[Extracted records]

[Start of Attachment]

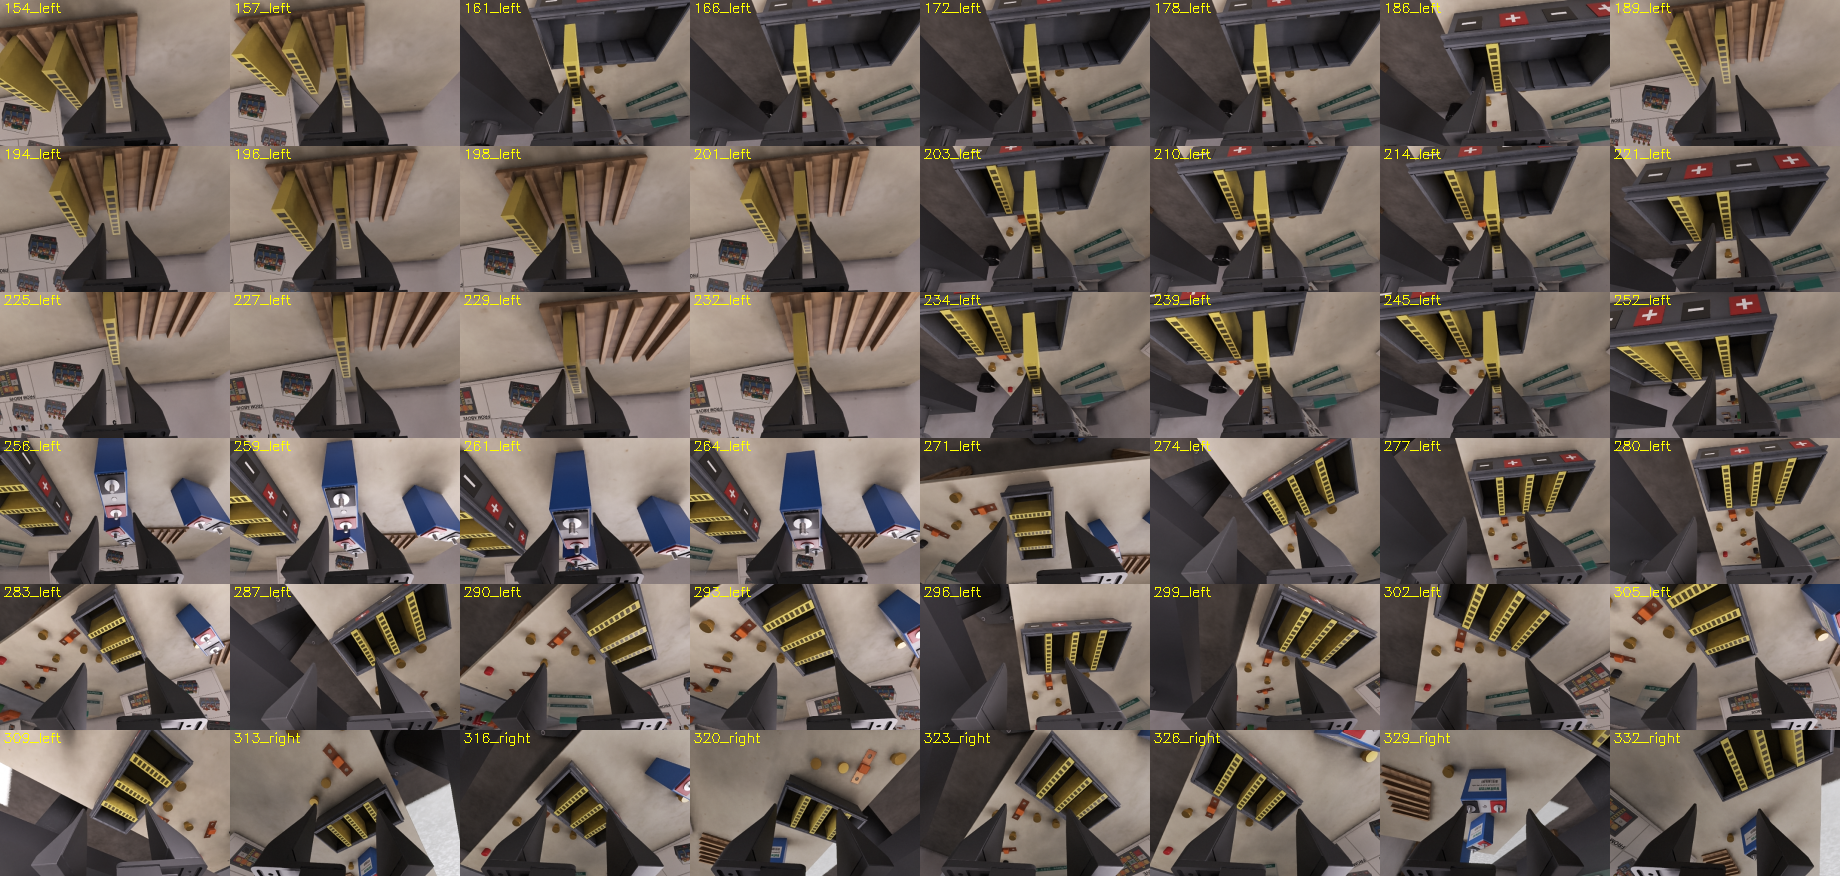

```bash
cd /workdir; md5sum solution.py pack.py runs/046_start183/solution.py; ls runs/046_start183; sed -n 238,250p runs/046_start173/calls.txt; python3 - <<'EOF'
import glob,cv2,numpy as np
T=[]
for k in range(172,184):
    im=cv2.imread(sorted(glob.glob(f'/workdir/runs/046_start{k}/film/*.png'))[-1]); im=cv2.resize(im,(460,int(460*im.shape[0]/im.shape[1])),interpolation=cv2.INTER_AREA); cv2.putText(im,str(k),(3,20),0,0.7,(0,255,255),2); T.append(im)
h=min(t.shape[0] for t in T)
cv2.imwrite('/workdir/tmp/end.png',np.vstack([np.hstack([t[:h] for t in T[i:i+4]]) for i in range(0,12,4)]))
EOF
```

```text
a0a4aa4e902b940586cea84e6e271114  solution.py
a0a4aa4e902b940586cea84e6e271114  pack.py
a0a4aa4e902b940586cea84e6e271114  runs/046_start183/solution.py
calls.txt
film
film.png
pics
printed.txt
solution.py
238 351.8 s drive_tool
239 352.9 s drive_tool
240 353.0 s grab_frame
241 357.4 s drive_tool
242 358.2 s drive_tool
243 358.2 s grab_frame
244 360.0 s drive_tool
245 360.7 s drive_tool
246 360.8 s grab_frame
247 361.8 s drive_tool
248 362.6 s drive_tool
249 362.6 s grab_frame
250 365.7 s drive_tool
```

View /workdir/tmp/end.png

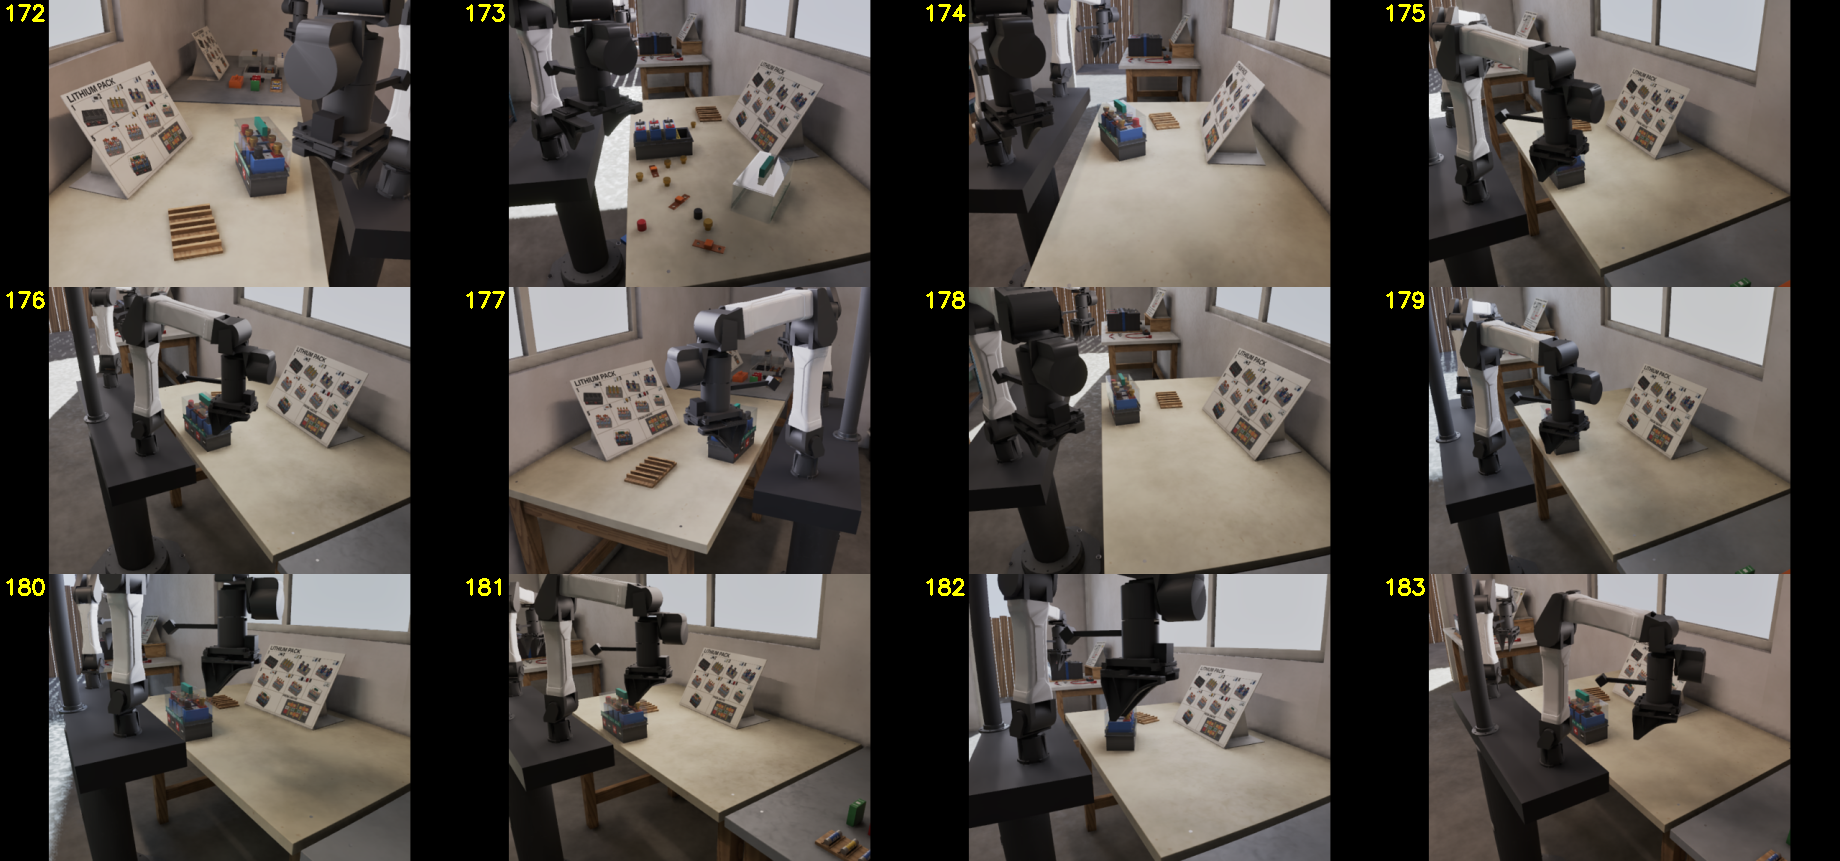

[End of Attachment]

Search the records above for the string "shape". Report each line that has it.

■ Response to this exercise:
    im=cv2.imread(sorted(glob.glob(f'/workdir/runs/046_start{k}/film/*.png'))[-1]); im=cv2.resize(im,(460,int(460*im.shape[0]/im.shape[1])),interpolation=cv2.INTER_AREA); cv2.putText(im,str(k),(3,20),0,0.7,(0,255,255),2); T.append(im)
h=min(t.shape[0] for t in T)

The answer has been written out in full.